18 meses en adelante
A esta edad el pequeño empieza a tener cierta autonomía y coordinación
de movimientos, y es más notoria la intención de imitar a sus
padres. Aprovechando esto podemos enseñarle a lavarse los primeros dientes
después de ingerir alimentos; al principio puede recurrirse a un paño
esterilizado y húmedo, pero a partir de los dos años debe adquirirse
un cepillo de cerdas suaves y finas, así como pasta dental con sabor
agradable. Una vez que se acostumbre, y se pierda la novedad, quizá cueste
trabajo que lo haga después de cada comida pero, por lo menos, habrá
que lograrlo a la hora de acostarse y al levantarse.
Las manos siguen siendo vitales para reconocer cuanto les rodea,
así que debe enseñarse al pequeño que debe lavarlas varias
veces al día, especialmente antes de comer y después de ir al
baño, tanto en casa como en la escuela. Es fundamental evitar que se
coma las uñas o arranque pellejos, ya que ello puede ocasionar lesiones
e infectar los dedos.
Respecto a la higiene corporal, es importante iniciar con la cara, por ejemplo,
cuando el niño termine de comer y tenga el rostro sucio póngalo
frente al espejo, de forma que pueda apreciar su aspecto y siga cada uno de
los pasos para su limpieza; utilice jabón infantil e indíquele
que debe cerrar los ojos para que no se irriten. Recuerde que alabar tiene siempre
más efecto que reprimir, por lo cual podemos premiar al chico planteándole
un nuevo reto de mayor responsabilidad y autonomía, como acompañarnos
en la ducha y, poco a poco, pedirle que haga lo que nosotros llevamos a cabo;
sin duda resultará motivante para el niño ver que se va confiando
en él en función de su responsabilidad.
Desde pequeño es importante que sepa que cada prenda
-incluyendo calzado- que vaya a vestir debe estar limpia, ser cómoda
(nunca ajustada porque comprime abdomen y zona genital) y adaptarse a las condiciones
ambientales, de lo contrario puede presentar alteraciones en la piel, (por ejemplo,
irritación) y si no está bien abrigado, resfriarse. Asimismo,
es básico que diariamente se le cambien calcetines, ropa interior y calzado,
así como procurar que calce sandalias cuando acuda a una alberca, pues
de esta manera se pueden prevenir infecciones.

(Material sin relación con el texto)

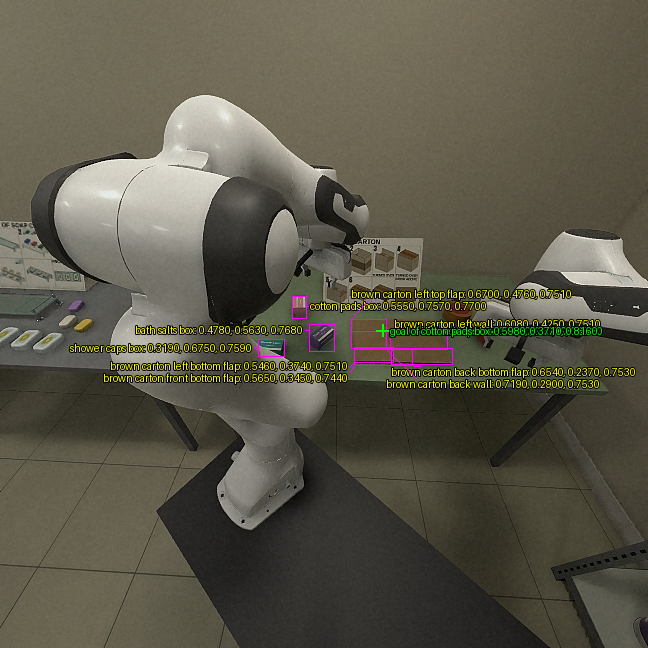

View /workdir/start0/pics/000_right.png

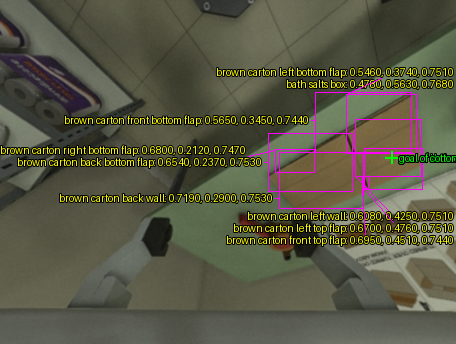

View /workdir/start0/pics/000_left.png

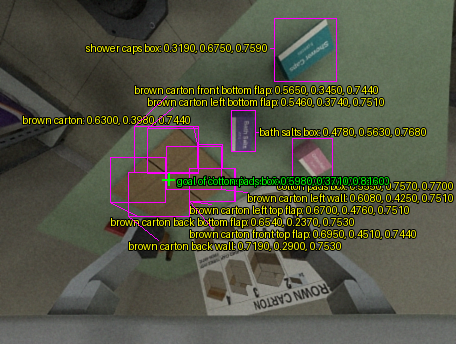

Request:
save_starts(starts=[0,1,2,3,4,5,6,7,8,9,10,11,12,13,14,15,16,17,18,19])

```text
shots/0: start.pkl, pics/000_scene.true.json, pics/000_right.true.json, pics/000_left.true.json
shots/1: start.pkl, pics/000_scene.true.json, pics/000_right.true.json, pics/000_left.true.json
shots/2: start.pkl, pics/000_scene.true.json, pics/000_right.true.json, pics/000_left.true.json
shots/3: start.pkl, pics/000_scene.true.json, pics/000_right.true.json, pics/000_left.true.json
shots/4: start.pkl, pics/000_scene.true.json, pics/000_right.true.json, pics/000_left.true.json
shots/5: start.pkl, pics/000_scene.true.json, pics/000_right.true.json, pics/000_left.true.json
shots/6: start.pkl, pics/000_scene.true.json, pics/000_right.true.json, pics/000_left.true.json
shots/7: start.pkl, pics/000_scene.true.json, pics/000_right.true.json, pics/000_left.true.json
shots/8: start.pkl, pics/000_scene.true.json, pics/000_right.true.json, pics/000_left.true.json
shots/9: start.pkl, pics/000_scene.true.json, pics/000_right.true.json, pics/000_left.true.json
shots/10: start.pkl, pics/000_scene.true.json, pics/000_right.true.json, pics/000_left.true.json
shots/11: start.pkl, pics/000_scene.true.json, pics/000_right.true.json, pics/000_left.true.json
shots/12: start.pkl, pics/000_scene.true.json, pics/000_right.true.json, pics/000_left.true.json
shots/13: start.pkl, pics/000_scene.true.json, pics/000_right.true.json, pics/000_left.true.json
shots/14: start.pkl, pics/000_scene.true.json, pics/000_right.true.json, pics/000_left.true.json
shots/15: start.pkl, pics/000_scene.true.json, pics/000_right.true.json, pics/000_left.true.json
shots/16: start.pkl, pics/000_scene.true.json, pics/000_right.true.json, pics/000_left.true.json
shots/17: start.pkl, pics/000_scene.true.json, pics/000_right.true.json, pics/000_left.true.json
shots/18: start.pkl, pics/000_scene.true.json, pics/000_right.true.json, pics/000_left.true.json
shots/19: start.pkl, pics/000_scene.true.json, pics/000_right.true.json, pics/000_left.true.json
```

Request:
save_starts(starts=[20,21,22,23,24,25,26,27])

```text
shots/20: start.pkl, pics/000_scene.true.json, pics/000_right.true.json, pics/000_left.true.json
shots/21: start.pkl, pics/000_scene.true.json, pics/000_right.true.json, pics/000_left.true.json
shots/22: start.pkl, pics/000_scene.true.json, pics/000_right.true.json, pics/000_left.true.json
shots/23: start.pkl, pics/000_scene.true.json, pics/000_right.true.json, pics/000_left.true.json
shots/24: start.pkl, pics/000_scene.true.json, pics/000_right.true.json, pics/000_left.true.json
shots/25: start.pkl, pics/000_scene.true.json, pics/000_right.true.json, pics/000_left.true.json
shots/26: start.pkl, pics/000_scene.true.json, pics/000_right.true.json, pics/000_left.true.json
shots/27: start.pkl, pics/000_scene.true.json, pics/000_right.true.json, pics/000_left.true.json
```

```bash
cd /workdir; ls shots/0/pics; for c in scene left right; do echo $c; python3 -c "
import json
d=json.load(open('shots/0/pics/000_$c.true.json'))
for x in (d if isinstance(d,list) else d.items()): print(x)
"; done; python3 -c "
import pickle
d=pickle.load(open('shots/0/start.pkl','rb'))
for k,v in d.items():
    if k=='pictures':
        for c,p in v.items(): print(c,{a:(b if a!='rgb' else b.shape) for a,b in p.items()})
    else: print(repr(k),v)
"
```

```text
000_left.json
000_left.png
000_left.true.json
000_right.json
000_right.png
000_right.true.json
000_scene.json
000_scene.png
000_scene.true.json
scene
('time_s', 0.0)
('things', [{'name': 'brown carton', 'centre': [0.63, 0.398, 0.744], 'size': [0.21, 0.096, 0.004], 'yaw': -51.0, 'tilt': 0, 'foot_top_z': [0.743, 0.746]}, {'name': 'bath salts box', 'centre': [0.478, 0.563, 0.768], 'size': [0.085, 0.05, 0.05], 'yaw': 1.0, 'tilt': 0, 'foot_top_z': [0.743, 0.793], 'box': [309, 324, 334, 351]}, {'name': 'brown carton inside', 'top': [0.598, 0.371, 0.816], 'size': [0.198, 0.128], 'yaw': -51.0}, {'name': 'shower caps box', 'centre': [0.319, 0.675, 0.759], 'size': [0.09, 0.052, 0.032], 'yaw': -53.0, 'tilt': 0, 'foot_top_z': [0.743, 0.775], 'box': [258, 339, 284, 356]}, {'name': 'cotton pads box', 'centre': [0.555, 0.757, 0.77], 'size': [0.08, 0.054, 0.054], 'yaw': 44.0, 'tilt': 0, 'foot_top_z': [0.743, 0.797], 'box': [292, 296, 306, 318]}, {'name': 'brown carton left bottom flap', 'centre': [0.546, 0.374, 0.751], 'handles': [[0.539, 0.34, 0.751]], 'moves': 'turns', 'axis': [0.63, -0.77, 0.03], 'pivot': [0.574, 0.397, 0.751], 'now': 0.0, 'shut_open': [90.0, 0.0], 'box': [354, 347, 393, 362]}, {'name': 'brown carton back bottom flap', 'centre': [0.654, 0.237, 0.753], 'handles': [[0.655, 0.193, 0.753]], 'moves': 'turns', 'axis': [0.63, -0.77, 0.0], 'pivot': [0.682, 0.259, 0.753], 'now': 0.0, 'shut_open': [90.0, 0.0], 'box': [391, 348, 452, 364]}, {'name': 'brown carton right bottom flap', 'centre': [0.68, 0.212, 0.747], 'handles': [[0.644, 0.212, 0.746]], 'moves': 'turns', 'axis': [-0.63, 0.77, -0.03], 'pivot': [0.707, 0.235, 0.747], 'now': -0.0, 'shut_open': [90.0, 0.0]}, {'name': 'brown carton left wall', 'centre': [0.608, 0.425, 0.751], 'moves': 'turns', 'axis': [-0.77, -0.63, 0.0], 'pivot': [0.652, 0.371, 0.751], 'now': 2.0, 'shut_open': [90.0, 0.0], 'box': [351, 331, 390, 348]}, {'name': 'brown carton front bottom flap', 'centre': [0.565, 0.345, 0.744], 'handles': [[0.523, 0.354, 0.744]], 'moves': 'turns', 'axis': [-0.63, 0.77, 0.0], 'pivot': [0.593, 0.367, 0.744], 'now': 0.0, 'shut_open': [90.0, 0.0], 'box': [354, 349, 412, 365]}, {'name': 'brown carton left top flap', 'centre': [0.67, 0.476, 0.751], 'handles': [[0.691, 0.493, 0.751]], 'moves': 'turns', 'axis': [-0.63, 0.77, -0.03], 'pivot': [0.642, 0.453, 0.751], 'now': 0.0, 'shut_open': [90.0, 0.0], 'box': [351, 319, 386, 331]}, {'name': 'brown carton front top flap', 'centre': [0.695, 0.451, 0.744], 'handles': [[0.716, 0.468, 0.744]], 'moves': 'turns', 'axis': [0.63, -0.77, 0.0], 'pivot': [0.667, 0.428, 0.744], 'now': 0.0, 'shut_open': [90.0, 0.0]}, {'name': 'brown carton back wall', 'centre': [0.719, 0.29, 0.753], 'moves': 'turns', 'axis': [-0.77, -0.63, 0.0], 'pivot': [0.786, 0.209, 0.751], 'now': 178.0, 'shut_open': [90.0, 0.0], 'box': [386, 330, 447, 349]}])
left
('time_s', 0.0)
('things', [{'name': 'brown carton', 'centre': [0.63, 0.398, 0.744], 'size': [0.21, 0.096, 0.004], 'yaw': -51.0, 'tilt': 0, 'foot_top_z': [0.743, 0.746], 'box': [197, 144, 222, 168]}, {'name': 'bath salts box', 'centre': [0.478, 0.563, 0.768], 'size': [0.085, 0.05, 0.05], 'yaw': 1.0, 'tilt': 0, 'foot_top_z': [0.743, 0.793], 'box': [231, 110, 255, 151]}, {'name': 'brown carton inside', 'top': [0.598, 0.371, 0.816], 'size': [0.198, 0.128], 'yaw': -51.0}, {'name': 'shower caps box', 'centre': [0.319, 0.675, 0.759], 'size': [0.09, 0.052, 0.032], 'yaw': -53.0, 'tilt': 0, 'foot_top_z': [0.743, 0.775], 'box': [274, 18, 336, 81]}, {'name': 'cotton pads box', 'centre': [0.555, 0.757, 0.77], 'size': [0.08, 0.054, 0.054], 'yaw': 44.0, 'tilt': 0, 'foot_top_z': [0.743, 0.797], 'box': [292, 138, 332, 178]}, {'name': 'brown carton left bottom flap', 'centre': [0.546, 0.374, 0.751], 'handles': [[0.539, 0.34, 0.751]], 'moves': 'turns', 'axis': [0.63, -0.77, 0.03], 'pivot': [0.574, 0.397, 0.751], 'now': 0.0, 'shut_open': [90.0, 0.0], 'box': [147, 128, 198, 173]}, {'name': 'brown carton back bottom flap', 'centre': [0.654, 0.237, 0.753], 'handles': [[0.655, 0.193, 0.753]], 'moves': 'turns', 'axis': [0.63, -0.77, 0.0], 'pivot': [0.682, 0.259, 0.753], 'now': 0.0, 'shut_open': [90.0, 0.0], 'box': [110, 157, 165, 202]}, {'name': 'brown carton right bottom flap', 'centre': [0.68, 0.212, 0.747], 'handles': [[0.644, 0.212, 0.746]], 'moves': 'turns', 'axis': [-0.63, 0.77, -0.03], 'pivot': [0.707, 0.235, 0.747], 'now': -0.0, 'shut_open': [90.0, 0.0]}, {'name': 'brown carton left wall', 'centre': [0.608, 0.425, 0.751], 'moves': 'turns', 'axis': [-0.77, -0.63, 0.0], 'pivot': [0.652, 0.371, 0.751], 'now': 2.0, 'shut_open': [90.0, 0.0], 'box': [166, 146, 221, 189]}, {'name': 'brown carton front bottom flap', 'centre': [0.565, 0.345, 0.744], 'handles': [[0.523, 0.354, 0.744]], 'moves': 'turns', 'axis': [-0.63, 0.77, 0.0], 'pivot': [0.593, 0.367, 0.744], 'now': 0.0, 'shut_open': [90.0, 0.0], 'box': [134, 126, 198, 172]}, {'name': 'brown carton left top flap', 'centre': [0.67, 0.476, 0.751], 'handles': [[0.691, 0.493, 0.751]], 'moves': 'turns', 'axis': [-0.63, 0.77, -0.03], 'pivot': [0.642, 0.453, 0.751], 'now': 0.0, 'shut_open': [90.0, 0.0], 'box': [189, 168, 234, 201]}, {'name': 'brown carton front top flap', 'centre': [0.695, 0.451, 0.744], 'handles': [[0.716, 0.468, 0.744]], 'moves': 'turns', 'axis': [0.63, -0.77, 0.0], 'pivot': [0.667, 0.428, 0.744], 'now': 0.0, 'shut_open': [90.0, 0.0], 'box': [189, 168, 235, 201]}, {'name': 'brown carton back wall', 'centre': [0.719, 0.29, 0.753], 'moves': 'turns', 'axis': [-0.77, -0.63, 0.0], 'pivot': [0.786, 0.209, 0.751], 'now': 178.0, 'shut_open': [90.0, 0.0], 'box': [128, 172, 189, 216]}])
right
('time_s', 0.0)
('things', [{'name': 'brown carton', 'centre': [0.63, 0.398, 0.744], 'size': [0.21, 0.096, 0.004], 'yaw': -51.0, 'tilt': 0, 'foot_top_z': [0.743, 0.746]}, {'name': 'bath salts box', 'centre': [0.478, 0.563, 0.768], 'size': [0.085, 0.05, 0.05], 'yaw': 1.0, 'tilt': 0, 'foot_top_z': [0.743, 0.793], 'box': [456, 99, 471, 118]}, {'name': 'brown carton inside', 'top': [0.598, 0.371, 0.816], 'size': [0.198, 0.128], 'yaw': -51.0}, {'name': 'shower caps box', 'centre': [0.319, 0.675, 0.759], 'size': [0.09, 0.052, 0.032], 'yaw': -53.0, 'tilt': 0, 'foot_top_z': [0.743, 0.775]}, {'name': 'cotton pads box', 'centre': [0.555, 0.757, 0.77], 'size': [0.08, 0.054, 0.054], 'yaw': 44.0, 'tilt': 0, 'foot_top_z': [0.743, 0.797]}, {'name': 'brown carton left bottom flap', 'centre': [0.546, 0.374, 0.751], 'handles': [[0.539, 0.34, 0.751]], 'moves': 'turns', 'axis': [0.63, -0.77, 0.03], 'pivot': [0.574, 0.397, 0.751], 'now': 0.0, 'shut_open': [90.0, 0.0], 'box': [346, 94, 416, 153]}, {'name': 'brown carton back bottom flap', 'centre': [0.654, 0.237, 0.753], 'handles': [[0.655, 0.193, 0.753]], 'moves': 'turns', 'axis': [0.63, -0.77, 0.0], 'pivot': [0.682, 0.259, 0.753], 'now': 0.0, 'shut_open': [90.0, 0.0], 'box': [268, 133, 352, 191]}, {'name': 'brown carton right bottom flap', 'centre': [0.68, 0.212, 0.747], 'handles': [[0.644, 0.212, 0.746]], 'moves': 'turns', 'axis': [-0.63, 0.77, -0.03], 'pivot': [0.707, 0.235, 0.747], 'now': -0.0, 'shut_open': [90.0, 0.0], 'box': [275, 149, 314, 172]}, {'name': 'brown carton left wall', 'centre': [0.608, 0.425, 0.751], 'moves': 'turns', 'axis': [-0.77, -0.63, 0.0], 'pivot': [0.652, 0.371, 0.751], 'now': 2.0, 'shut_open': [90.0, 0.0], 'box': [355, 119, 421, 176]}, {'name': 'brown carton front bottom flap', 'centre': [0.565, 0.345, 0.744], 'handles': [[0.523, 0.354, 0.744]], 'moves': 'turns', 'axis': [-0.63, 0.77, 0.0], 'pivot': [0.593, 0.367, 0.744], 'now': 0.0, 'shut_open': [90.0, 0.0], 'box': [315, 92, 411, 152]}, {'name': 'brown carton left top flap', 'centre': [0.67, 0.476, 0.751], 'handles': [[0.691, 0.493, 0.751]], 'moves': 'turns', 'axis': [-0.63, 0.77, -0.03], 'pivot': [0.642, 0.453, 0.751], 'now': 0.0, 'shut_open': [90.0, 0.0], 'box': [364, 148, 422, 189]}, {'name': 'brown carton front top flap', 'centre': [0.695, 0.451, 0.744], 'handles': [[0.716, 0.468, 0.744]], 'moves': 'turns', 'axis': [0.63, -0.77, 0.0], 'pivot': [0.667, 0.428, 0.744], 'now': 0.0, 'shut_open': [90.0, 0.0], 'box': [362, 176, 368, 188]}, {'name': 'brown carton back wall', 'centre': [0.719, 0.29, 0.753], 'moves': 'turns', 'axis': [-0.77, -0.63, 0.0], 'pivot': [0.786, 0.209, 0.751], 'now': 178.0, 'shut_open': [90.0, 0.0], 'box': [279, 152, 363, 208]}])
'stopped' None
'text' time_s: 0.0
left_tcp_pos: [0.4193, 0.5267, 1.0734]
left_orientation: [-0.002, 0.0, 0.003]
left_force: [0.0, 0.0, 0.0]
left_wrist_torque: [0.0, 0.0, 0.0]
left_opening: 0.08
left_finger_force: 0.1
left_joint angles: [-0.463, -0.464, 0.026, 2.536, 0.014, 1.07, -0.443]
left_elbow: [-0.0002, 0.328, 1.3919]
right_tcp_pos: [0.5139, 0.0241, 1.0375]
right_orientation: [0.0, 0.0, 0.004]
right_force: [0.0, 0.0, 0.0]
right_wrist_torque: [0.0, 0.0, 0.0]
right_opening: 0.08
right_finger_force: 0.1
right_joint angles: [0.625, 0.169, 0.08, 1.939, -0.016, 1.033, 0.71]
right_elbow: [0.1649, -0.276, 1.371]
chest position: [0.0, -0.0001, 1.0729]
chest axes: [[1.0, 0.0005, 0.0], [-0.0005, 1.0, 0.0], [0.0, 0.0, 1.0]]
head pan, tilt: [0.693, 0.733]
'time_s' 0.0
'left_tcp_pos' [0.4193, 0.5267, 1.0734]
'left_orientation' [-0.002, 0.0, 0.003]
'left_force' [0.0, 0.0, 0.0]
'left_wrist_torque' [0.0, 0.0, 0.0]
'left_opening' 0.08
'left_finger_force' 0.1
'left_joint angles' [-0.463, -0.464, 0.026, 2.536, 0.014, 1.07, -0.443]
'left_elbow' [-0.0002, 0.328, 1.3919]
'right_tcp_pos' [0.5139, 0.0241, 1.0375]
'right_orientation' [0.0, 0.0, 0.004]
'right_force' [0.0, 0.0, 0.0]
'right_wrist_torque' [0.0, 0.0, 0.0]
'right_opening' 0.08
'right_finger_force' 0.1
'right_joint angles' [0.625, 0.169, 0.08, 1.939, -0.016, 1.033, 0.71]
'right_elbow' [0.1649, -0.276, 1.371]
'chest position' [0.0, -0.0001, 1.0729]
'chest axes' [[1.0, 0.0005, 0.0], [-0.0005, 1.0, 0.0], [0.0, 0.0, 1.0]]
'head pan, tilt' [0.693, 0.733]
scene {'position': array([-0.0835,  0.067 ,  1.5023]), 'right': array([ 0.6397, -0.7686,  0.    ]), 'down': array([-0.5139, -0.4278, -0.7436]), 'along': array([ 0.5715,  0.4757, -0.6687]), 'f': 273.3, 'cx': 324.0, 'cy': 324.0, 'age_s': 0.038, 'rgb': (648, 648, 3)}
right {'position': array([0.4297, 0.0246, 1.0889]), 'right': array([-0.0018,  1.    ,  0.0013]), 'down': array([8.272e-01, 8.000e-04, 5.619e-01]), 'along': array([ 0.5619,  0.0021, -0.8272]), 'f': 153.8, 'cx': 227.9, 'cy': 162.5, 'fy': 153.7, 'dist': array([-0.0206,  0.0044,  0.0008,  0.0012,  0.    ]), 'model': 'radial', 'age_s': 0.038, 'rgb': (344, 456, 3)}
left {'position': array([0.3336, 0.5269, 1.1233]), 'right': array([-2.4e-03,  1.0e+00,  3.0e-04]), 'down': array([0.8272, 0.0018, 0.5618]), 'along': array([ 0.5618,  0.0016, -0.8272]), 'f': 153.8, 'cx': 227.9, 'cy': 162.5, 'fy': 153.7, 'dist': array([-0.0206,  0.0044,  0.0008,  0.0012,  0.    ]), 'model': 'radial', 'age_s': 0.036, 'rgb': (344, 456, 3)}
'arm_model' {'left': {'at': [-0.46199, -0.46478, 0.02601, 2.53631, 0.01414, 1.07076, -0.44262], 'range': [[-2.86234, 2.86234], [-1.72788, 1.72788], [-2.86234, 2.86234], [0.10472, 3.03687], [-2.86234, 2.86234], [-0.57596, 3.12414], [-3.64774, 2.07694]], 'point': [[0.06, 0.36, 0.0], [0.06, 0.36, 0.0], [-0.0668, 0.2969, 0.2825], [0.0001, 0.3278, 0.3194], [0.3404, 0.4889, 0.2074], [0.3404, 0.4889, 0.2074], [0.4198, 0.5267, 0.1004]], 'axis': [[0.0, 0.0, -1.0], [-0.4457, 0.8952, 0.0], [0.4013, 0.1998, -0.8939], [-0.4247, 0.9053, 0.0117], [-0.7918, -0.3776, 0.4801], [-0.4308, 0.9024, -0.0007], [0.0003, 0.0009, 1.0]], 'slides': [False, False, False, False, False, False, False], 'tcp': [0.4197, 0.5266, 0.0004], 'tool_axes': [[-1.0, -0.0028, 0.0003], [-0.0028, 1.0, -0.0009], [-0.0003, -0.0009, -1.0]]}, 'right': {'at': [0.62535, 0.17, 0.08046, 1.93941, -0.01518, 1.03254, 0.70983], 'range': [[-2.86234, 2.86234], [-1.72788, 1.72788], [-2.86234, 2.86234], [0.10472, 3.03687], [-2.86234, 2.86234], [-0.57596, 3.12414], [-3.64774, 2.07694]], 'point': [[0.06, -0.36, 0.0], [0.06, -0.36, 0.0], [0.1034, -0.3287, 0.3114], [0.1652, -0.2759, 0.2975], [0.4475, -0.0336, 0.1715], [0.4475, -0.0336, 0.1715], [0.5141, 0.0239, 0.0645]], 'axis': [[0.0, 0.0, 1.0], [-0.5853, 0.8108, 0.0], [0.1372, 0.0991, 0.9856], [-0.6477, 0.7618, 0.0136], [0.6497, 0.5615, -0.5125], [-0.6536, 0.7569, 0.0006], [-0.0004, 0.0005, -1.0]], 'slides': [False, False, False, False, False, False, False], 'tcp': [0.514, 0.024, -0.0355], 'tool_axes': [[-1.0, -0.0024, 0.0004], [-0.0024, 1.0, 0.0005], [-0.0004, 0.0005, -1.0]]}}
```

El niño generalmente considera al peine un enemigo natural,
por lo que debemos poner especial cuidado con los tirones y peinarlo con delicadeza,
mientras le hablamos y dejamos claro lo bien que se ve.
Más que higiene
Hay otros factores fundamentales que hemos de inculcar a nuestros hijos desde
que son niños y que redundarán en su buena imagen, y salud, como
no meterse los dedos en la nariz y toser o estornudar cubriéndose la
boca. Nuevamente, la mejor herramienta es el ejemplo, digamos, al taparnos la
boca para bostezar y hacer lo propio para estornudar, además de girar
la cabeza, de forma que el bebé de año y medio no tardará
en imitarnos; no olvide que aplaudir esas iniciativas será el mejor estímulo
para él.
No está demás recalcar que los hábitos
de higiene que enseñemos a nuestros hijos deben ser inculcados, nunca
forzados. Tampoco hay que dejar de lado que no hay reglas uniformes, porque
cada hijo es diferente: mientras a unos tendremos que perseguirlos para que
entren en la bañera, a otros tendremos que insistirles para que la dejen.